Utah meteorologist Ed Zipser, left, shown here with Lis Cohen and Jay Mace last January, is part of a NASA-backed team that is studying why some storm systems fizzle and others become hurricanes.
Tom Smart, Deseret Morning News
KAWSARA, Senegal Ed Zipser knew Ernesto as a baby. The meteorologist flew through the weather system when it was just a patch of turbulence off the coast of West Africa. Ernesto then grew up to be the first hurricane of the 2006 season.
Scientists know that 4 out of 5 tropical storms hitting the United States including the deadly and destructive hurricane Katrina a year ago start out in the waters off Africa before blowing across the Atlantic.

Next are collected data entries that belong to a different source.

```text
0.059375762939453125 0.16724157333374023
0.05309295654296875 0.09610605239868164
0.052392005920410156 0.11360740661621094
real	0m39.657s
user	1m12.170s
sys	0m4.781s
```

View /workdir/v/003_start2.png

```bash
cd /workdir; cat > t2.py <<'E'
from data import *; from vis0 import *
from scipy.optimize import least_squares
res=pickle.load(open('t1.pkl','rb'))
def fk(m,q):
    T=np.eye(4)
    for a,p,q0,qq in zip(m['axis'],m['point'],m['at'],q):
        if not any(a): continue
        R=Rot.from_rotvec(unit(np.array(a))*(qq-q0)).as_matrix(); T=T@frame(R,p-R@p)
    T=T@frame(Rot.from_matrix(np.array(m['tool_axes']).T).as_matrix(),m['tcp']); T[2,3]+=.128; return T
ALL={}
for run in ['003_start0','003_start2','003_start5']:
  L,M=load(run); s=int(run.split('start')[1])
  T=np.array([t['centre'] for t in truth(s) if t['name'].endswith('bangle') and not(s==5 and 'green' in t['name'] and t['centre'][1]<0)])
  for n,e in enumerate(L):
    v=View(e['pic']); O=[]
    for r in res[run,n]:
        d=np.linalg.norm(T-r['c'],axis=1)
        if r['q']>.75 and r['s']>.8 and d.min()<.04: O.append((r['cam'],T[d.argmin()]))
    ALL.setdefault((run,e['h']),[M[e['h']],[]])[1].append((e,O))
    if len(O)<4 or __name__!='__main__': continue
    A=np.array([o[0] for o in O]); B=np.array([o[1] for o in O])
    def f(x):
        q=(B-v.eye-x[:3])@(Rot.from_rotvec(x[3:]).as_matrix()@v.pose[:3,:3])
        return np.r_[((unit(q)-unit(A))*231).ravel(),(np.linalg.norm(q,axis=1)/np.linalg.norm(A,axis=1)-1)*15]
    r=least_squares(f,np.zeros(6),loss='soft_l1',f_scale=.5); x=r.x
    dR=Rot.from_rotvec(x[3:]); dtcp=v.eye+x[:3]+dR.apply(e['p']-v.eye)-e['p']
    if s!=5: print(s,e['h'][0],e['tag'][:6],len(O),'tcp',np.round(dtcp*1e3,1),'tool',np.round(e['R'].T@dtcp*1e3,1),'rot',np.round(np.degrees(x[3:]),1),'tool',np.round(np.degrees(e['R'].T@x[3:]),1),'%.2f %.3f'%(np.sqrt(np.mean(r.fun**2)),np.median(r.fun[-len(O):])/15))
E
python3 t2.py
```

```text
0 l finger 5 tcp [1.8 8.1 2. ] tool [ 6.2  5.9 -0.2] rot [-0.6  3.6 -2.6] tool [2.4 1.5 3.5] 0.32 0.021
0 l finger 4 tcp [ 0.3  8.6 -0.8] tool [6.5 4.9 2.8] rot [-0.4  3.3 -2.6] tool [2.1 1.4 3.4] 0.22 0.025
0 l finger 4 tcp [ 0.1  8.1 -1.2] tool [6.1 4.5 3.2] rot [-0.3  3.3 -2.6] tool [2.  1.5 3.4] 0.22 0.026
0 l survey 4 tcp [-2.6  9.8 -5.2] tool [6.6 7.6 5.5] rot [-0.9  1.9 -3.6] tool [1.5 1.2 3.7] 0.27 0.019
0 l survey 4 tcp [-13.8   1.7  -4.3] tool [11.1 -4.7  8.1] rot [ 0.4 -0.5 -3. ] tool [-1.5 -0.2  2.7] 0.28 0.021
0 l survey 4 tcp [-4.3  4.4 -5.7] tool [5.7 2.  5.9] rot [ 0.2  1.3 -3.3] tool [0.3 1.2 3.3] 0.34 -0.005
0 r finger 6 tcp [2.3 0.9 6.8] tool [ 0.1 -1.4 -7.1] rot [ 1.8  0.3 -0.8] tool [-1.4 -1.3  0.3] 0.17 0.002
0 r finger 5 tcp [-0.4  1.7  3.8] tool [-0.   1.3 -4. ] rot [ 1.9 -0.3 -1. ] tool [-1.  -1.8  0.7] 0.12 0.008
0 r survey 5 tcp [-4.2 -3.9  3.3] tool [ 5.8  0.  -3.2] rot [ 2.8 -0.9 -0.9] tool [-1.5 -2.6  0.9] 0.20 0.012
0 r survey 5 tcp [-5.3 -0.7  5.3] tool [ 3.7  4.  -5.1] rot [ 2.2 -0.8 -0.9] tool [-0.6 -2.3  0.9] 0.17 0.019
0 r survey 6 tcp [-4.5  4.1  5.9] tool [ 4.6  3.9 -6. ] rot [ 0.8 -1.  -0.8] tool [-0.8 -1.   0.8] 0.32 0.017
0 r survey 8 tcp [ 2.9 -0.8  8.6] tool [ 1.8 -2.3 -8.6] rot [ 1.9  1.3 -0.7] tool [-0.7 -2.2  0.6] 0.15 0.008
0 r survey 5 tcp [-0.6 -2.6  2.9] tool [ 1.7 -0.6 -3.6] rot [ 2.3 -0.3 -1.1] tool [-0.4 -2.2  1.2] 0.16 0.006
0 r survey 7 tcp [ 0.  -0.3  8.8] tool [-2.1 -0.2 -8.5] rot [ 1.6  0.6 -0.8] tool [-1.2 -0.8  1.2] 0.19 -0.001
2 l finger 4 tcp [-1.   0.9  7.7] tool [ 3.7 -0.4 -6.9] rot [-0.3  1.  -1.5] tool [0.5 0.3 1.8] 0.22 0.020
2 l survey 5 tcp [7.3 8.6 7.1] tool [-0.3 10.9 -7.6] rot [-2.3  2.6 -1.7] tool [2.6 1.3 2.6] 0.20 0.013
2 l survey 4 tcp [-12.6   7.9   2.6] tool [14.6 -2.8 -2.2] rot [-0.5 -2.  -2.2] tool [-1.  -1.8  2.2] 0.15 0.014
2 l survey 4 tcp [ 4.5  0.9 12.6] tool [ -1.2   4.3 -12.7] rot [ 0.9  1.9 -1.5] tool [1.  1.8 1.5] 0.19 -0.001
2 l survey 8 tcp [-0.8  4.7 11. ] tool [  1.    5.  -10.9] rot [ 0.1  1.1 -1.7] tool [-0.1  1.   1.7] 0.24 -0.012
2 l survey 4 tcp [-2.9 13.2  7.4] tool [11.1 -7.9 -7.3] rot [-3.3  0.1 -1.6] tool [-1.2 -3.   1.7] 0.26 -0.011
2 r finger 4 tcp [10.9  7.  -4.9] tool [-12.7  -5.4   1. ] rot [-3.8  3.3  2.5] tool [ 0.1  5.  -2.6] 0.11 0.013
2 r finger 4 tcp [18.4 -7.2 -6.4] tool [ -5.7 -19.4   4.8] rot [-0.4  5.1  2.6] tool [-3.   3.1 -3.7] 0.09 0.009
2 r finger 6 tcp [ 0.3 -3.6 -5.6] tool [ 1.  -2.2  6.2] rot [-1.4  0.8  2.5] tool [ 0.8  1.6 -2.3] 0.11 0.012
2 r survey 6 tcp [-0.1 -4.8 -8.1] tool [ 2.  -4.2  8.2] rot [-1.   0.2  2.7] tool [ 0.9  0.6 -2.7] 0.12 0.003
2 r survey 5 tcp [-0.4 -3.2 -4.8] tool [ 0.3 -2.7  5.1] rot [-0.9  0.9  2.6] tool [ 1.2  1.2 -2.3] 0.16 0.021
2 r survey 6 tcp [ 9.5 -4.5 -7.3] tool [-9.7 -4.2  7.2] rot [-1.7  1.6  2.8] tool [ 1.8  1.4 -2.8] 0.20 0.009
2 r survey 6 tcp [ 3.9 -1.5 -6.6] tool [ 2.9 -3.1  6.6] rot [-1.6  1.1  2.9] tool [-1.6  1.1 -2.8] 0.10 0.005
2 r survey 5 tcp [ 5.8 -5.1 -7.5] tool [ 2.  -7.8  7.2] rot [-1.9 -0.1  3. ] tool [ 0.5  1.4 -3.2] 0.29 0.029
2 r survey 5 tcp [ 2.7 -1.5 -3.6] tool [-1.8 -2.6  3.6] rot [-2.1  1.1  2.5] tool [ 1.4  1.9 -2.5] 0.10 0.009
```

What they don't really understand is why some systems fizzle and others whip up into monster hurricanes. So Zipser and his colleagues are in West Africa, trying to unlock the secrets of the storm as part of the NASA-backed study known as NAMMA (NASA African Monsoon Multidisciplinary Analyses).
Using a DC-8 jet, they fly through thunderstorms trying to map the precise contours with banks of sensors measuring wind speed and direction, cloud shapes and contents, rainfall rates, temperature, humidity, and atmospheric pressure.
"It's a bit like taking a bumpier-than-average commercial flight you'd maybe spill a cup of coffee," says the storm expert from the University of Utah, describing his field research.
The scientists have also set up three state-of-the-art radars one on the coast of Senegal, one on the Cape Verde Islands to the west, and another in landlocked Niger to the east.
Residents in the tiny Senegalese hamlet of Kawsara crane their necks to look at the radar that pokes its head up incongruously between the gingerbread-plum and cashew-nut trees that dot the scrubland.
The people of this area generally have a more traditional take on meteorology, banging drums or slaughtering a cow on the beach to summon the rains.
Now, 6 million pieces of electronic data are being collected on their doorstep every 15 minutes as scientists try to discover why 95 percent of West African storms collapse out at sea, and more centrally why the other 5 percent don't.
For about a month ending in mid-September, the NASA-backed researchers will collect information about the initial stages of a storm. Once the storm's life cycle is complete, and scientists know whether it ultimately intensified or weakened, they will look back over the early data and try to pick out the characteristics that gave birth to a big storm.